MADEIRA Meteorologia

Artigo de Opinião

Economista

27/11/2025 08:00

Há ideias que sobrevivem não pela sua racionalidade, mas pela persistência com que certos espíritos românticos insistem em desafiar a aritmética. O ferry entre a Madeira e o continente é uma delas. O debate reaparece ciclicamente, embrulhado numa retórica de “conexão marítima”, “mobilidade dos madeirenses” e “alternativa às companhias aéreas”, como se a economia de transportes estivesse sujeita às mesmas emoções que presidem à literatura de viagens. Não está.

A questão fundamental é simples: não existe massa crítica para um serviço regular de passageiros por via marítima. E há décadas que a economia demonstra que a escala, esse conceito tão detestado por quem confunde vontade com viabilidade, não se compadece com populismos logísticos. O transporte marítimo de passageiros exige três condições mínimas: procura estável ao longo do ano, tarifas competitivas face ao transporte aéreo e tempos de viagem socialmente aceitáveis. A Madeira não cumpre nenhuma destas três condições.

Primeiro, a procura. Para um ferry ser sustentável, necessita de milhares de passageiros mensais. O tráfego relevante concentra-se em três a quatro semanas de Verão; o resto do ano vive da escassa teimosia de alguns aventureiros. A sazonalidade madeirense não gera um fluxo constante, mas sim picos abruptos, e nenhuma empresa profissional estrutura a sua frota para satisfazer esses picos. É como querer viabilizar um hospital com base apenas no movimento do dia 1 de Janeiro.

Segundo, as tarifas. Economicamente, o ferry só poderia competir com o transporte aéreo se oferecesse um preço semelhante por passageiro. Mas o custo operacional de um navio de grande porte, combustível, tripulação, seguros, taxas portuárias, manutenção, dilui-se pelo tempo de viagem e não pela quilometragem.
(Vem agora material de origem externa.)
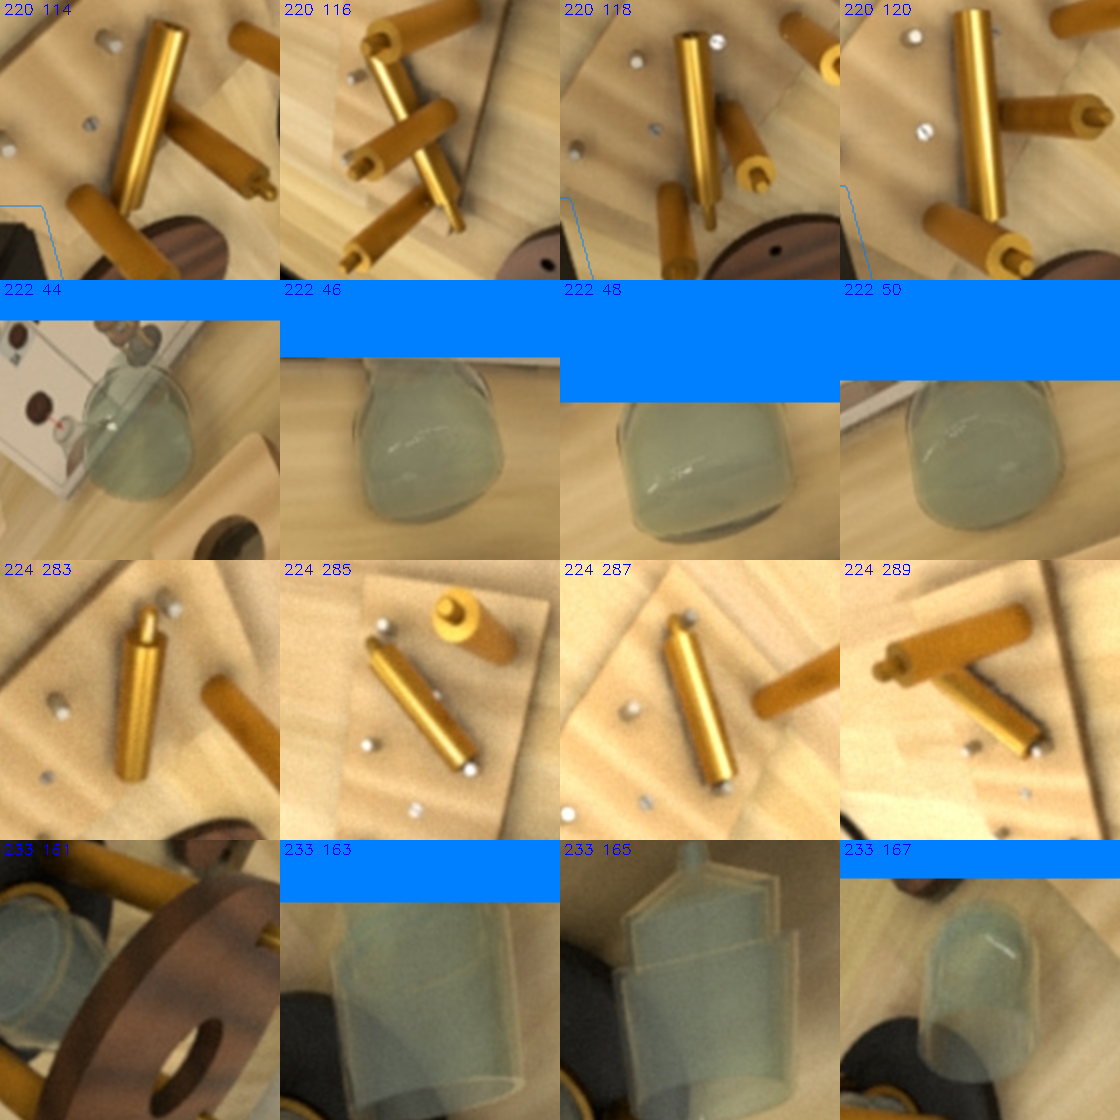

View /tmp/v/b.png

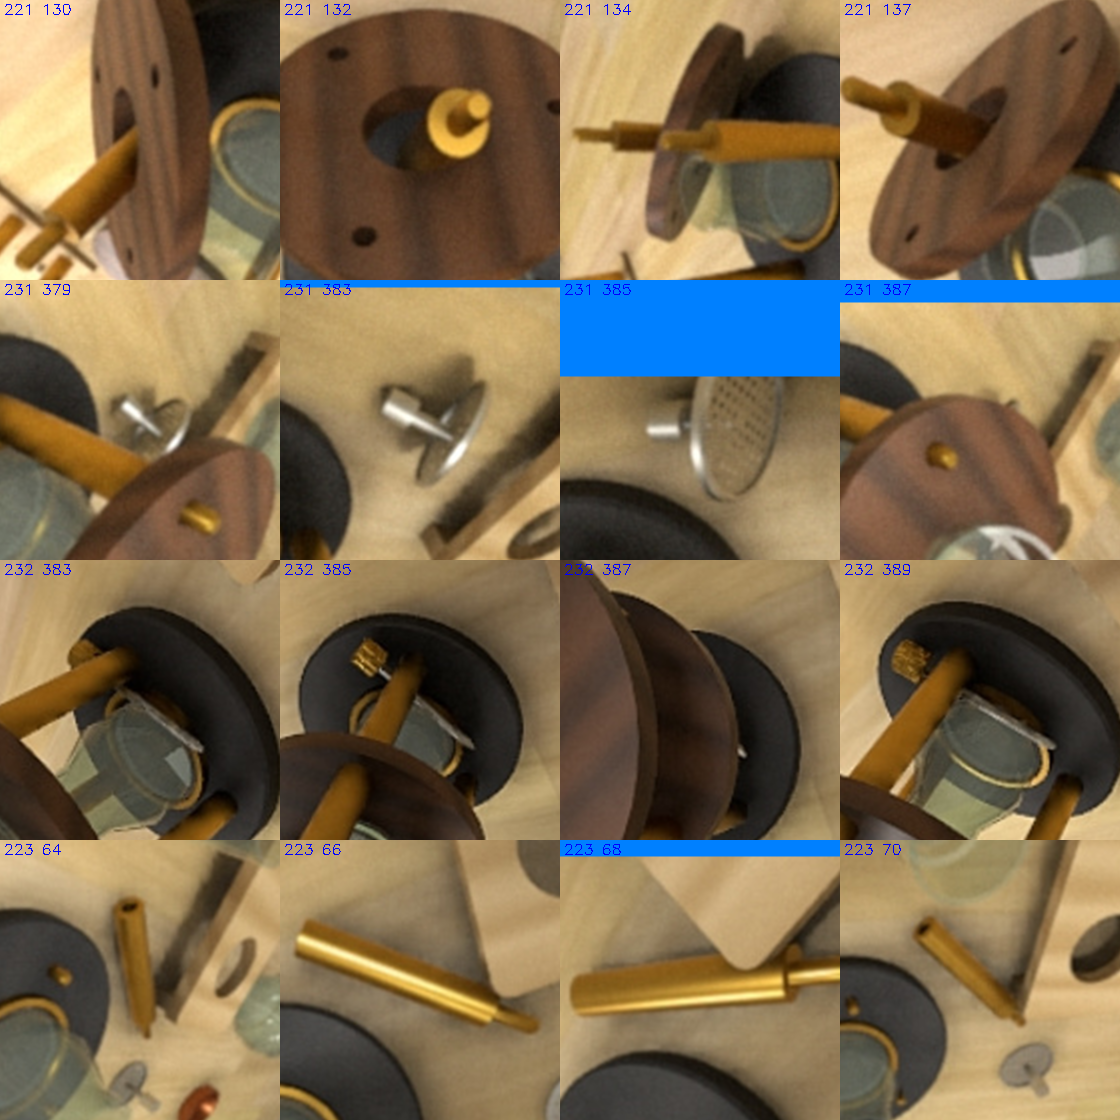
Mesmo que ferry e avião levem exatamente o mesmo número de passageiros, um voo Funchal–Lisboa em avião comercial moderno tende a consumir menos combustível por passageiro do que um ferry ro-pax oceânico a demorar 24–30 horas entre a Madeira e o continente, especialmente quando contabilizamos o peso dos veículos e o consumo do “hotel flutuante” durante um dia inteiro de viagem. O resultado é inevitável: ou o contribuinte subsidia pesadamente o bilhete, ou o bilhete torna-se mais caro do que voar. Em ambos os casos, sacrifica-se a racionalidade económica e financeira.

Terceiro, o tempo. Uma sociedade moderna não aceita perder dois dias em deslocações que podem ser feitas em 1h 40m. A teoria económica é clara: o valor do tempo é um custo real. Obrigar a coletividade a financiar um meio de transporte estruturalmente lento é um tributo à nostalgia, não ao interesse público. E tudo isto sem tocar no maior absurdo: a ilusão de que o ferry seria uma solução social. Não será. A esmagadora maioria dos madeirenses não troca um voo rápido e barato por uma travessia de 24 horas ou mais. O ferry serve, sobretudo, um nicho legítimo, mas minoritário. Ora, a política pública não deve ser capturada por minorias ruidosas que confundem preferência pessoal com bem comum.

O verdadeiro motor logístico da Madeira não é o ferry: é a “aviation connectivity”, é a carga aérea, é a eficiência na integração portuária para mercadorias, não para passageiros. Há ainda um derradeiro argumento que a Oposição insiste em ignorar: a única rota onde um ferry faz sentido estratégico não é Funchal–Continente, mas sim Madeira–Porto Santo, precisamente por razões de resiliência territorial. O Aeroporto Cristiano Ronaldo sofre de constrangimentos operacionais conhecidos, meteorologia adversa, vento cruzado, limitações estruturais, e a ligação marítima com o Porto Santo, quando devidamente modernizada e acelerada, não é um luxo: é uma infraestrutura crítica de contingência.

A Região precisa de política económica, não de brinquedos marítimos financiados por contribuintes.

Insistir no ferry é insistir num erro de cálculo. E a economia, como a geometria, tem leis próprias. Pode-se ignorá-las; não se pode escapar ao preço de as desafiar.